Up next for the Flames is the St. Louis Blues, a team that made it to the final four last season and is off to a good start to this season. If it turns into a loss – which is probably the better bet to make – then the Flames will have a 1-4-1 record. Their one win came in overtime in a game they never had the lead; their shootout loss only happened because the other team scored a goal for them.
In 2015-16, we knew the season was over in October. It’s not something anyone wants to believe, but the writing was on the wall pretty quick with that one. You dig yourself into a deep hole, you’re gonna have a pretty difficult time getting out. You can’t dig up, stupid.
After the Blues, it’s the Blackhawks. Then the Blues again. Then the Senators, who had the sense to stop having the Flames’ current powerplay coach hanging around. Then the Capitals. Then the Blackhawks again, then the Sharks, and okay at least the Kings and Ducks have also had bad starts to the season. How many of those games do you think these Flames win? One? Three if they’re lucky? And that’s not being a downer, that’s being realistic.

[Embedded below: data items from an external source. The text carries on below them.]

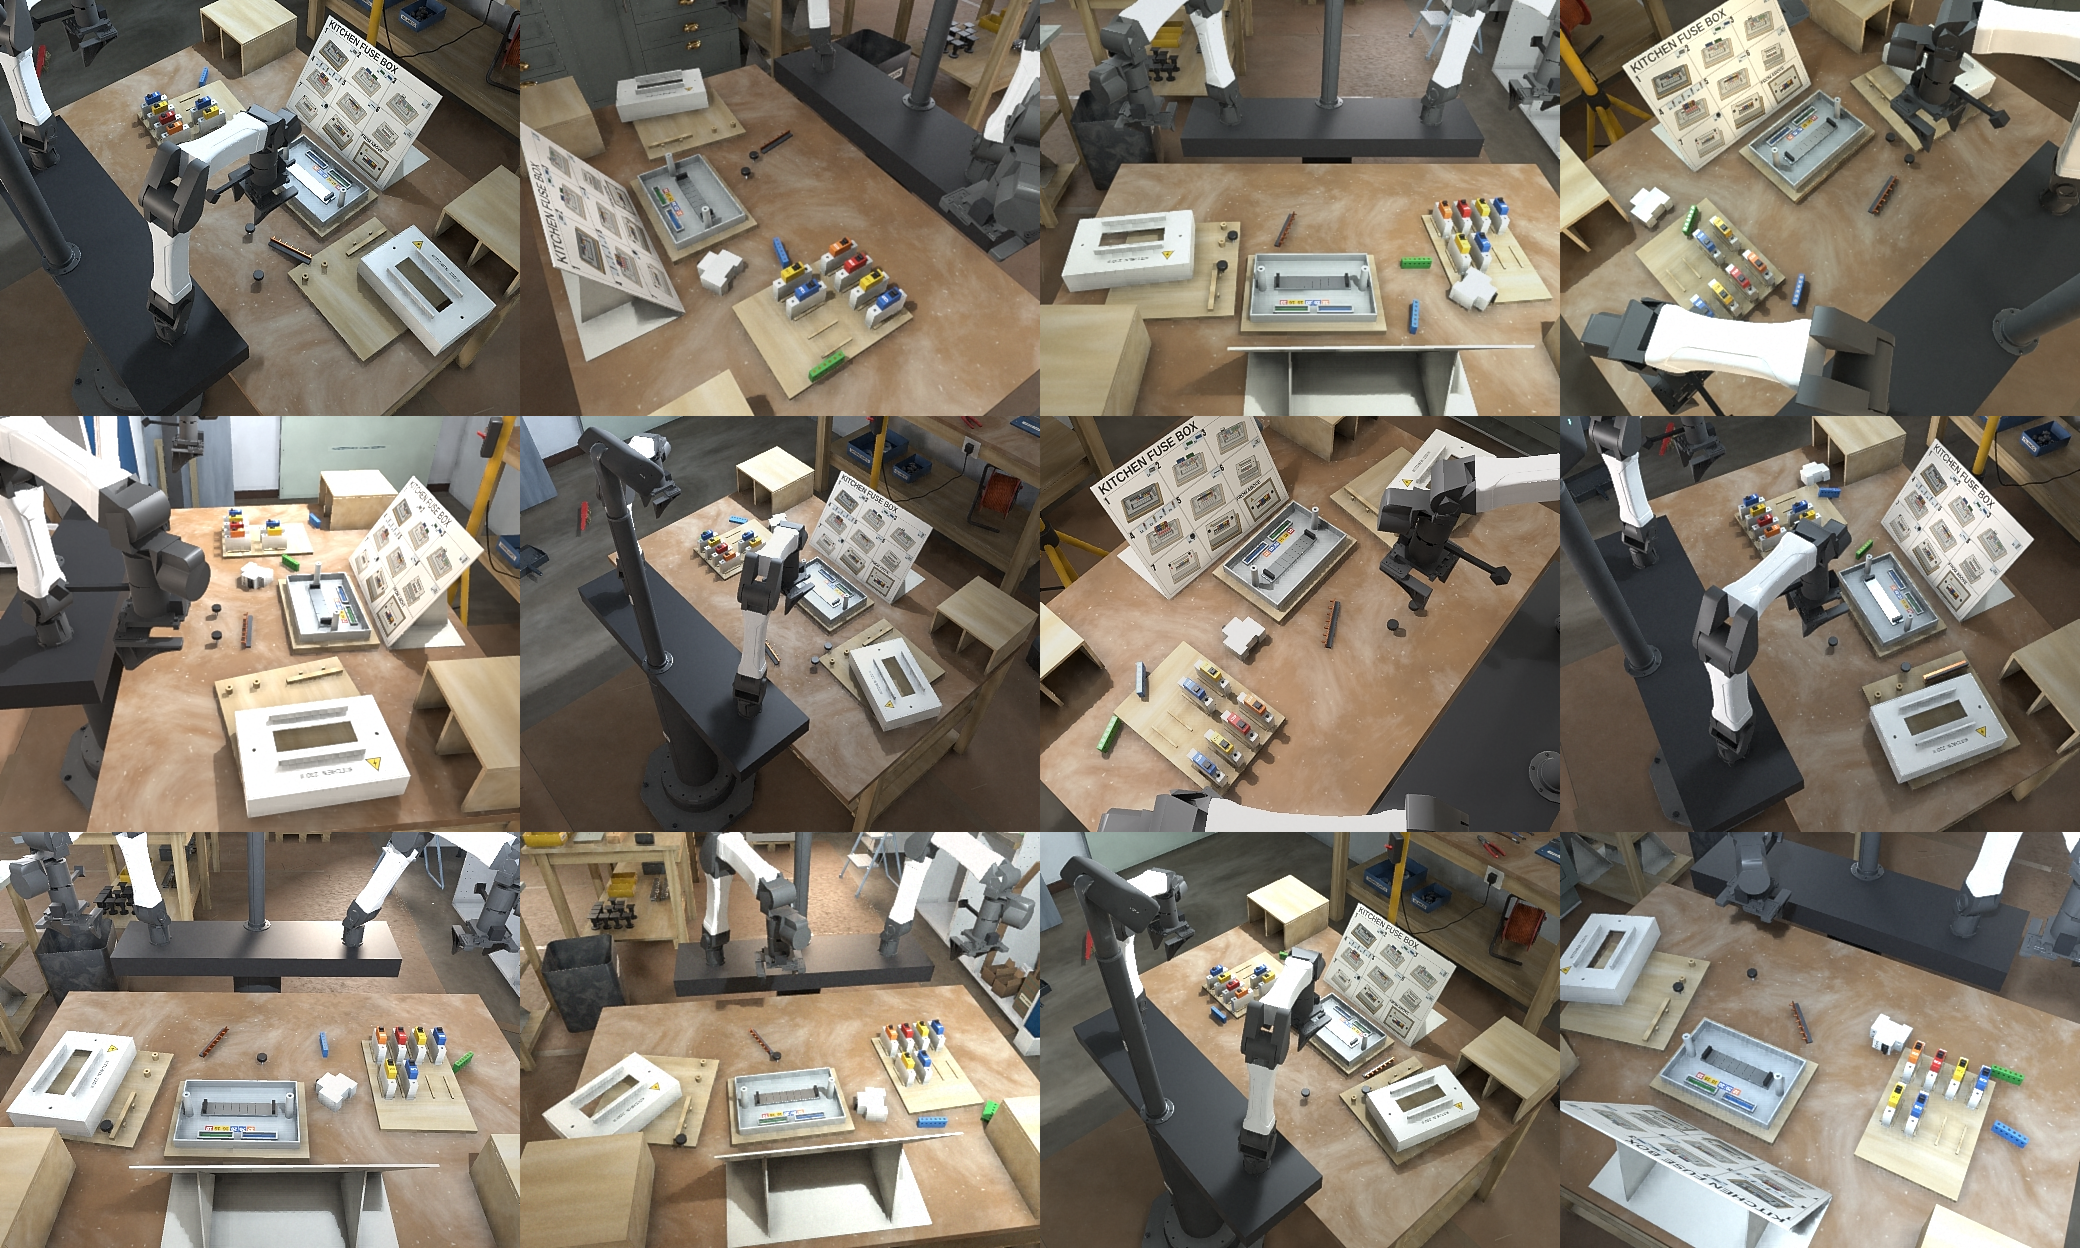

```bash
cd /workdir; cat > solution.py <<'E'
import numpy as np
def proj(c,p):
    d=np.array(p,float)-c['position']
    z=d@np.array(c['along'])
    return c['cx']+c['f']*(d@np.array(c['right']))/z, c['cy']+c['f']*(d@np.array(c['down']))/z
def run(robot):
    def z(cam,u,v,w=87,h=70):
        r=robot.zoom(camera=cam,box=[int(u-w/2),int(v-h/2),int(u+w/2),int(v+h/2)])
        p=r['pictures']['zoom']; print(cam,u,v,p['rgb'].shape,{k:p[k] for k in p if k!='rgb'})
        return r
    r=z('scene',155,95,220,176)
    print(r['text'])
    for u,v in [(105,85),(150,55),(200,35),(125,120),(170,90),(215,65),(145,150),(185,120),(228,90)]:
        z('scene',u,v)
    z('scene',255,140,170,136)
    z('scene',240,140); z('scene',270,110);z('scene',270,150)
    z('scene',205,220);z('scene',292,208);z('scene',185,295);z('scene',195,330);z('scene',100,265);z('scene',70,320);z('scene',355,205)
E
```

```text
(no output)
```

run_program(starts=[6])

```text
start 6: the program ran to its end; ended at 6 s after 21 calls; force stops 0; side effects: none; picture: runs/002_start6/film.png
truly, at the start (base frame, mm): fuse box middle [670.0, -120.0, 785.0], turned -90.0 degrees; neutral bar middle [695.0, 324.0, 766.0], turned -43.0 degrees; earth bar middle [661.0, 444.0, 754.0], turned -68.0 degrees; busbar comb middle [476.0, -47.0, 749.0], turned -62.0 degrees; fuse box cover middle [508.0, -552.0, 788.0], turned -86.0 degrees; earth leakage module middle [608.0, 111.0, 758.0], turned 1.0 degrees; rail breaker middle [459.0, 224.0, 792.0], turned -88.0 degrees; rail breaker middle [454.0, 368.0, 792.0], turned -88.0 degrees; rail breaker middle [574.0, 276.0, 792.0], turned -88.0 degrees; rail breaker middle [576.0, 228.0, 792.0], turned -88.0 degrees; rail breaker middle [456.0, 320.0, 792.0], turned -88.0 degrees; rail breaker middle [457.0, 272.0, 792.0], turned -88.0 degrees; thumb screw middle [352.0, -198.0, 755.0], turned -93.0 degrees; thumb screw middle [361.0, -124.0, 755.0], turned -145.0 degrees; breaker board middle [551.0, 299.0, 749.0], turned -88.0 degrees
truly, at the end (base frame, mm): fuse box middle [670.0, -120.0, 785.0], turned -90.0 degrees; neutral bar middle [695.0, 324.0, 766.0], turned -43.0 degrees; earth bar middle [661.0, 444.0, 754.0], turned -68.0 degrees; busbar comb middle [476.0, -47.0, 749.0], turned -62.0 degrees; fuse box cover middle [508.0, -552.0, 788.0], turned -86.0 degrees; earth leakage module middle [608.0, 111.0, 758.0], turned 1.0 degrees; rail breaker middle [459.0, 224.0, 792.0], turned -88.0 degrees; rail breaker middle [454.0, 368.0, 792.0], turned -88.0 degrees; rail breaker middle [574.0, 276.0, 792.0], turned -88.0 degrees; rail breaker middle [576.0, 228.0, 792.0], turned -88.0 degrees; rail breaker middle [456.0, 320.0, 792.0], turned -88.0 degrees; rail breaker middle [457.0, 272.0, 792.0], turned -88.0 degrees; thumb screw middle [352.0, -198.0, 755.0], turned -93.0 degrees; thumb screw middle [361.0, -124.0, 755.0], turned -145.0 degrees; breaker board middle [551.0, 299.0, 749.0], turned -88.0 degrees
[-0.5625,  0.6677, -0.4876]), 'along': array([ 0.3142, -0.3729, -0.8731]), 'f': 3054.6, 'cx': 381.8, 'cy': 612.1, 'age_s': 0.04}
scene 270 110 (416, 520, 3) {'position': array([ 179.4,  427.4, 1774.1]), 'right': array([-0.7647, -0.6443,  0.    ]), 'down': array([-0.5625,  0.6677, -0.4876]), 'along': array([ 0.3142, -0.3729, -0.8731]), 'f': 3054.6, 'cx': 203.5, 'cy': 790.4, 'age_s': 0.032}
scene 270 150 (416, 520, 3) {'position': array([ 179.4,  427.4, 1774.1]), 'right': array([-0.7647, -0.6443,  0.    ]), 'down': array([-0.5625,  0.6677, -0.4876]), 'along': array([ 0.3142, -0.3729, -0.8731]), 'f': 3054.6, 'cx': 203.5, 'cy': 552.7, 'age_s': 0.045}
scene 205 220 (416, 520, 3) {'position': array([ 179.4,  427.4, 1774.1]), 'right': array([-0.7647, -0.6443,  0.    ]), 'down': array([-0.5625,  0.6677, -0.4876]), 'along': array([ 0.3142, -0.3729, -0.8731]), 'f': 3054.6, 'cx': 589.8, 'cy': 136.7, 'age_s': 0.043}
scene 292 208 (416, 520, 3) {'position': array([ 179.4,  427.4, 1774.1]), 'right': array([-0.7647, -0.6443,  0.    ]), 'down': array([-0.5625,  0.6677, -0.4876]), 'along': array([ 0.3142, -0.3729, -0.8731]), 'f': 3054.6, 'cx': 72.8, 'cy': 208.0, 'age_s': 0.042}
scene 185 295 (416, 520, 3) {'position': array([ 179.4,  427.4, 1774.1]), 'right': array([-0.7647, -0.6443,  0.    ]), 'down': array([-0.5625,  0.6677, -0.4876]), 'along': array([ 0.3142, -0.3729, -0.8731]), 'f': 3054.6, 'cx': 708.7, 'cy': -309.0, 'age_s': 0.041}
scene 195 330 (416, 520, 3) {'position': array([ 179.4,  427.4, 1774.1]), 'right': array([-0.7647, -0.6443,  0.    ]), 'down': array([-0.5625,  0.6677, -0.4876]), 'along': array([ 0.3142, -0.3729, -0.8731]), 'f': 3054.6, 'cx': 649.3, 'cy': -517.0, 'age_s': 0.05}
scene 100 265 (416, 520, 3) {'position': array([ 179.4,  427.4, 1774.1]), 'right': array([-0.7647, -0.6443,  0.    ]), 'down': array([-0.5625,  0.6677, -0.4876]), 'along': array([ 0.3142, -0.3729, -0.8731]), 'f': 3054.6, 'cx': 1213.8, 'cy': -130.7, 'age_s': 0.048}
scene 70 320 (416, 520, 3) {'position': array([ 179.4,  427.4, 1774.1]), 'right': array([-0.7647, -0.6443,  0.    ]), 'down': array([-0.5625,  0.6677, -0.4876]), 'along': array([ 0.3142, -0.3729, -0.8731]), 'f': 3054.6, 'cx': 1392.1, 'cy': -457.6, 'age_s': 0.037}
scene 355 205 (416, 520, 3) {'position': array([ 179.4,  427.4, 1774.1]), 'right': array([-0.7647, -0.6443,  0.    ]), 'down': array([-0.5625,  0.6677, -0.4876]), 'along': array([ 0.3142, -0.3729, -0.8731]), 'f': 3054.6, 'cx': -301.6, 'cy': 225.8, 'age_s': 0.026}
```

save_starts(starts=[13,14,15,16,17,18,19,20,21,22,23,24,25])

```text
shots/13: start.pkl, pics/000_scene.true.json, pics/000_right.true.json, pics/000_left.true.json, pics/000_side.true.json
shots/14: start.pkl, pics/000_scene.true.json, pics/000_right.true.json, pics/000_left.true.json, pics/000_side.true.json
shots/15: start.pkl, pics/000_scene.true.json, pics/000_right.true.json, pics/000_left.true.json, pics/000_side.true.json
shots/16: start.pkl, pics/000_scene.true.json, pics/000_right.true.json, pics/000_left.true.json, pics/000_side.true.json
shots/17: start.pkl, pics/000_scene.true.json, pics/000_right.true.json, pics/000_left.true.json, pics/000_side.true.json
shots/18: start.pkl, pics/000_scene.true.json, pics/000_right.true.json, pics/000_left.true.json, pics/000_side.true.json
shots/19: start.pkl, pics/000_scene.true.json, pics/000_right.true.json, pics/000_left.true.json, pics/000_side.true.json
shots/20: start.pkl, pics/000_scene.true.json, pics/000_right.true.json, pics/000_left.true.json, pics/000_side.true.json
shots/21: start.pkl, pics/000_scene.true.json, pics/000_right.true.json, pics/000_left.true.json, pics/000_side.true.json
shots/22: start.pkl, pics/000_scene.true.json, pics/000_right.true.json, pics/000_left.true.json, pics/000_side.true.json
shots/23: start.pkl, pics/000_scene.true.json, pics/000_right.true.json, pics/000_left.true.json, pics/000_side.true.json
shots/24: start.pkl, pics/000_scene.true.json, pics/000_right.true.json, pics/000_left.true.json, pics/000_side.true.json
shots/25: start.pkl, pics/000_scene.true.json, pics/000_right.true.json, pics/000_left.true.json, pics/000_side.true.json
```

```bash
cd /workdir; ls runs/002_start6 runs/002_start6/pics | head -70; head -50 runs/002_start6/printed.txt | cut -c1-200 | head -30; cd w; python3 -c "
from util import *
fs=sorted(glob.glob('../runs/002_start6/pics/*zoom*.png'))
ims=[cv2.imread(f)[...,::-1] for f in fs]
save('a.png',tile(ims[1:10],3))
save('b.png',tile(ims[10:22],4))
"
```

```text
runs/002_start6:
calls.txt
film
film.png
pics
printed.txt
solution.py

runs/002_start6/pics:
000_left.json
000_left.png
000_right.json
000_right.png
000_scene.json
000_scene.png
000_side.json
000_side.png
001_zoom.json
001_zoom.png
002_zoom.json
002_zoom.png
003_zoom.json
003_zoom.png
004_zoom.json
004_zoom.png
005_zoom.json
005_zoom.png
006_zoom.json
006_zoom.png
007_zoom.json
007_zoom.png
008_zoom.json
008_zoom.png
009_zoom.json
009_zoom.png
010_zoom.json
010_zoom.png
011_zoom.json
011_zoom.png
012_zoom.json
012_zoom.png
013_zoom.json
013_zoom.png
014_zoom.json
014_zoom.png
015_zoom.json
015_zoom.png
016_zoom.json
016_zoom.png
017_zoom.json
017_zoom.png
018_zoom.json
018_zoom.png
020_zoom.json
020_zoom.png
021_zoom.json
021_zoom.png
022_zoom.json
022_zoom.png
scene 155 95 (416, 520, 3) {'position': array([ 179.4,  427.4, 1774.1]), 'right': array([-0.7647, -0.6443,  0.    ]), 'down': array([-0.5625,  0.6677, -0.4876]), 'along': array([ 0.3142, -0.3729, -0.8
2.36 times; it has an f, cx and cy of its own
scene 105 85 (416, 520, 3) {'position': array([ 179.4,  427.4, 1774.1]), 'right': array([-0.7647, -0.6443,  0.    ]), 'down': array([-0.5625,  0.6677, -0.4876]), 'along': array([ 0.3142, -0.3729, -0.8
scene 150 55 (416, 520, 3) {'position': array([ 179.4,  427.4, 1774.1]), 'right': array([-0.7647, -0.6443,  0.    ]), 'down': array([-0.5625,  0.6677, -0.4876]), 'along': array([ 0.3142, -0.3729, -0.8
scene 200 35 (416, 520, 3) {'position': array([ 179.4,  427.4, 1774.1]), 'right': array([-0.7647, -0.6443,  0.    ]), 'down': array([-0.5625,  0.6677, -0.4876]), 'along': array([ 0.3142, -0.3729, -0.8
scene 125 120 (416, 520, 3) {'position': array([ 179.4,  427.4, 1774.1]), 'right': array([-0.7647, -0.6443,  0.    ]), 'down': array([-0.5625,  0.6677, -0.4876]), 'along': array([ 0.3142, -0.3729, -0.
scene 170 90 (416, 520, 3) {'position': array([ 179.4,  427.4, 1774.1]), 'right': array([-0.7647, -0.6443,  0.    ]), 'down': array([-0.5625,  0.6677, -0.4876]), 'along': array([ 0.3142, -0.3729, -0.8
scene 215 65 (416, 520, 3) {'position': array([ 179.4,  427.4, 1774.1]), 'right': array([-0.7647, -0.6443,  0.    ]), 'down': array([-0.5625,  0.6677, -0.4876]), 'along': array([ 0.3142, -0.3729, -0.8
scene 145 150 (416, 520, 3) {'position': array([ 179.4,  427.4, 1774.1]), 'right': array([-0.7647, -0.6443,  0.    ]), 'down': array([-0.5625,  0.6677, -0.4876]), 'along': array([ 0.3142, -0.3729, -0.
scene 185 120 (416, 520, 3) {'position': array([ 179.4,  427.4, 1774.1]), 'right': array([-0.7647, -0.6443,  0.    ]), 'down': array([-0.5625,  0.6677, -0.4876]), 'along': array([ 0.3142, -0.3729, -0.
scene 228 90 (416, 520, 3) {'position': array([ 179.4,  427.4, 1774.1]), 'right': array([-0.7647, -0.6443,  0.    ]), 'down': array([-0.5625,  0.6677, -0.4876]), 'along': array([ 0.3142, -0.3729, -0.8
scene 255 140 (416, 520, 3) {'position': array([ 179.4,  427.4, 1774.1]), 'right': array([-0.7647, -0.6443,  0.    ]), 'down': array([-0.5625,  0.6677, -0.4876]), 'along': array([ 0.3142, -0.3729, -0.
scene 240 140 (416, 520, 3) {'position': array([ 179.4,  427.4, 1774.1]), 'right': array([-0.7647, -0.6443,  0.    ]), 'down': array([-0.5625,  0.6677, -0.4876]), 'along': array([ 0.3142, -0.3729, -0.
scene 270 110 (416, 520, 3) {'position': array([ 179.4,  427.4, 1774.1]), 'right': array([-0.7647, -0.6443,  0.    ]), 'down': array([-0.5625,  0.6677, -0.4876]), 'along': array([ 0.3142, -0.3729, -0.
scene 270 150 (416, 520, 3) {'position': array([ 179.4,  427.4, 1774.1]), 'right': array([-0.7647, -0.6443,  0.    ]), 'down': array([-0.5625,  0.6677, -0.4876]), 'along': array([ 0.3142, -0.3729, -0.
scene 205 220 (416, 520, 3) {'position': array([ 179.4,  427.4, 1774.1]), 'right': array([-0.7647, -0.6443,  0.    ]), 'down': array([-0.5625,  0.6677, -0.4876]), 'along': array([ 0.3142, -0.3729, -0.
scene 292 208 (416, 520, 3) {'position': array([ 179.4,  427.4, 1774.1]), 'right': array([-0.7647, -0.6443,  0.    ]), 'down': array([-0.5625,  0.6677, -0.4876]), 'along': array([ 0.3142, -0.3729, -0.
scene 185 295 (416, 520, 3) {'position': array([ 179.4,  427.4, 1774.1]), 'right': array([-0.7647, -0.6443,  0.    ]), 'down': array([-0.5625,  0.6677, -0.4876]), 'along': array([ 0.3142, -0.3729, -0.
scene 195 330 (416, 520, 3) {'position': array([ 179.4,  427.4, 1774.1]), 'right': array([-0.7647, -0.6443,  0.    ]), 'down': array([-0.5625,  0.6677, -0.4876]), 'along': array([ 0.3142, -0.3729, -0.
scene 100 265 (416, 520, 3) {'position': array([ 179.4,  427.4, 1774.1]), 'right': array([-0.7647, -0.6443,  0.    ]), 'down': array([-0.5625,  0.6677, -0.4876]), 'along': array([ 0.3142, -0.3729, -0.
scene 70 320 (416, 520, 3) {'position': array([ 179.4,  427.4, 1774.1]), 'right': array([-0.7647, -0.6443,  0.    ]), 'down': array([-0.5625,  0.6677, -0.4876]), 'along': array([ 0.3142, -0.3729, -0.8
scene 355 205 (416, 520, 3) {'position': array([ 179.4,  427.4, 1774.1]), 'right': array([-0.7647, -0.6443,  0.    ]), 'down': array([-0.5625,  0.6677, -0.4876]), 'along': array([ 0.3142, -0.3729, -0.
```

The Flames didn’t open their season against world beaters, and they’re 1-3-1. The world beaters are coming up, and this is a team that hasn’t improved one bit. There’s only so long you can blame that on “well Monahan’s back and Gaudreau missed preseason and bloo bloo bloo.” Preseason was uninspiring, but at least the games were meaningless; this is probably worse.
So yeah, the season might be over. This might be a little too “sky is falling” but almost nobody on this team has their shit together. (And no, they probably wouldn’t be much better off right now if Bob “we have to block more shots” Hartley was still on board.) And at this point in time, they are simply not worth watching. And they have shown zero signs that they will be any time soon.

Tkachuk?

Over the past few days, we’ve talked a lot about reasons to keep Matthew Tkachuk up or to send him down. Reasons to keep him up? He hasn’t looked out of place, and is there really anything more he can learn back in the OHL?
How about this: is there anything he can learn on this team, as it is performing, right now? When Sean Monahan played his rookie season during a hopeless year, at least it was at the start of the rebuild. This was supposed to be a “turning the corner” year and instead we’re talking about Nolan Patrick.
Forget burning ELC years. What’s better for an 18-year-old kid who still has plenty of room to grow: keeping him up with this mess, or letting him go be the guy in a lower league and have fun trying to defend a Memorial Cup?